Release date: Jan 12, 2018
In one-on-one conversations (or one-on-two, with some couples) that are friendly but not overly casual, around two dozen friends discuss everything from the mysteries of Kabbalah to the Left Bank. One quickly comes to the conclusion that most of these senior citizens are motivated by something other than a faith in the literal truth of holy writings. “For the time I’m in the synagogue, I believe,” one speaker admits; another says he continues to identify as a Jew “because I cannot betray my grandparents.”

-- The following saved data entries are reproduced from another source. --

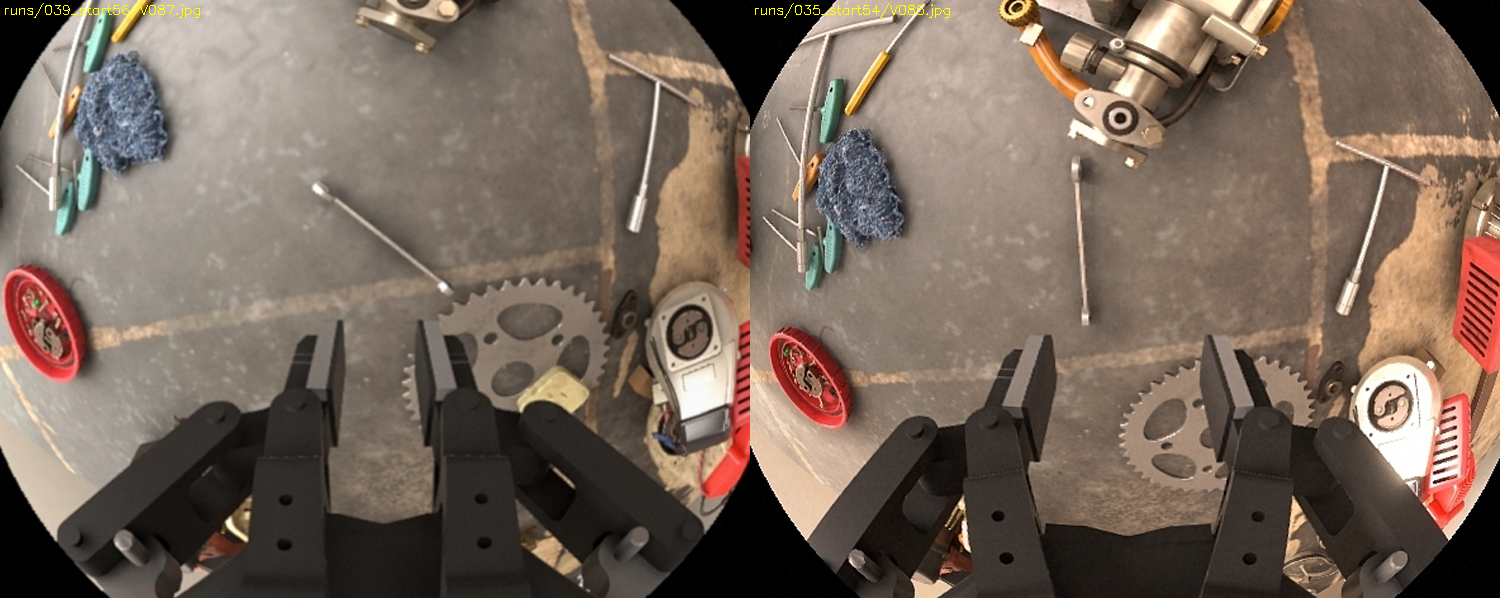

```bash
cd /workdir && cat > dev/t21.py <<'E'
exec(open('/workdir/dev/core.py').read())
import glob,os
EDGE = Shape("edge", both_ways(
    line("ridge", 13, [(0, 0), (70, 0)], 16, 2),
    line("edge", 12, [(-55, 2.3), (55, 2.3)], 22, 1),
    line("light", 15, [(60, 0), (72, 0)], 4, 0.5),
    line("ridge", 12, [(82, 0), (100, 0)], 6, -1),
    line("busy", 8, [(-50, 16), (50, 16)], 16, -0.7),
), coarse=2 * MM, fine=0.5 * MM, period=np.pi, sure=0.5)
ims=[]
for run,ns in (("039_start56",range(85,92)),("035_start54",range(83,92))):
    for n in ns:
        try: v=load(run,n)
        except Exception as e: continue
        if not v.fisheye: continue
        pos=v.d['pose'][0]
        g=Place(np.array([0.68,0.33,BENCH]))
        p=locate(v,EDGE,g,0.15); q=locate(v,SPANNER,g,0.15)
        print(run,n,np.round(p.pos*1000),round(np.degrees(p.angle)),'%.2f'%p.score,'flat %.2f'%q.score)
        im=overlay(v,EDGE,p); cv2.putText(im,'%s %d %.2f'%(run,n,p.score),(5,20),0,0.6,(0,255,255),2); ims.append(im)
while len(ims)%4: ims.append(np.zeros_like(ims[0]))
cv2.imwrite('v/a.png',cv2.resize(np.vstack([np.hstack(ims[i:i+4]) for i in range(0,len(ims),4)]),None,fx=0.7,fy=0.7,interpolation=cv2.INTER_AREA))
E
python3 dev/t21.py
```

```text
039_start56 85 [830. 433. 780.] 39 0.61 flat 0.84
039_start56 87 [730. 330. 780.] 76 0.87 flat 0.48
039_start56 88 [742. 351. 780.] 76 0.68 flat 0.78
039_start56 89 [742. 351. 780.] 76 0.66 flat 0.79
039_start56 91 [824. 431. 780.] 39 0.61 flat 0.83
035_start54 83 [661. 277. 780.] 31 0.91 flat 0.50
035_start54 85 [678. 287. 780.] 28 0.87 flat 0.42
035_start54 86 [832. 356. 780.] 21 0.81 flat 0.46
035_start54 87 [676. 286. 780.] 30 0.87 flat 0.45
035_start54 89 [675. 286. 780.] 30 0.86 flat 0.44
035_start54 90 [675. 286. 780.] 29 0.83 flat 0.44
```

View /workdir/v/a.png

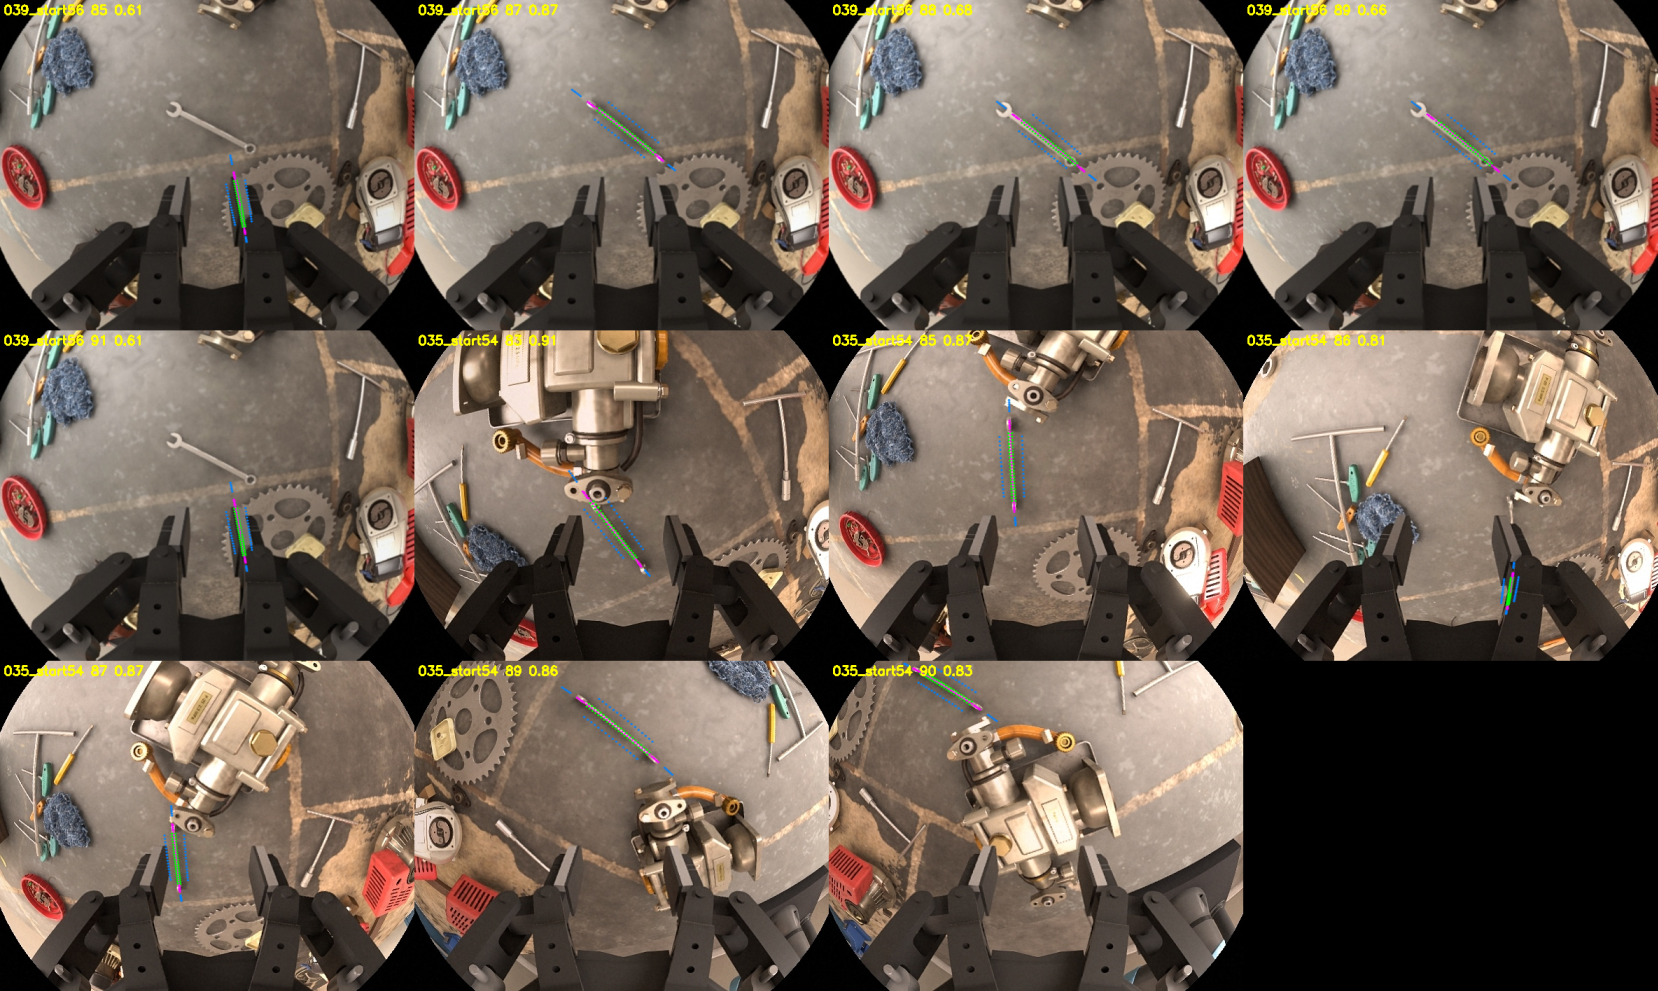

But being a Jew requires taking stands on many thorny issues. Though most of Kirchheimer’s friends lean politically left (hardly a surprise, given where they live and that most are poets, writers and other arts types), we meet two or three who speak up for conservative positions. The director’s dentist is insufferably condescending as he tries to set his tolerant interviewer straight about Middle East conflict: “You’re kidding yourself, Manny — you don’t understand the Arab mind.” Another man, who says he’s not at all religious but is “a big believer in Israel,” refers to Palestinians as “those retards” — and that’s before he stops short of what he wants to say, because he doesn’t want his words filmed.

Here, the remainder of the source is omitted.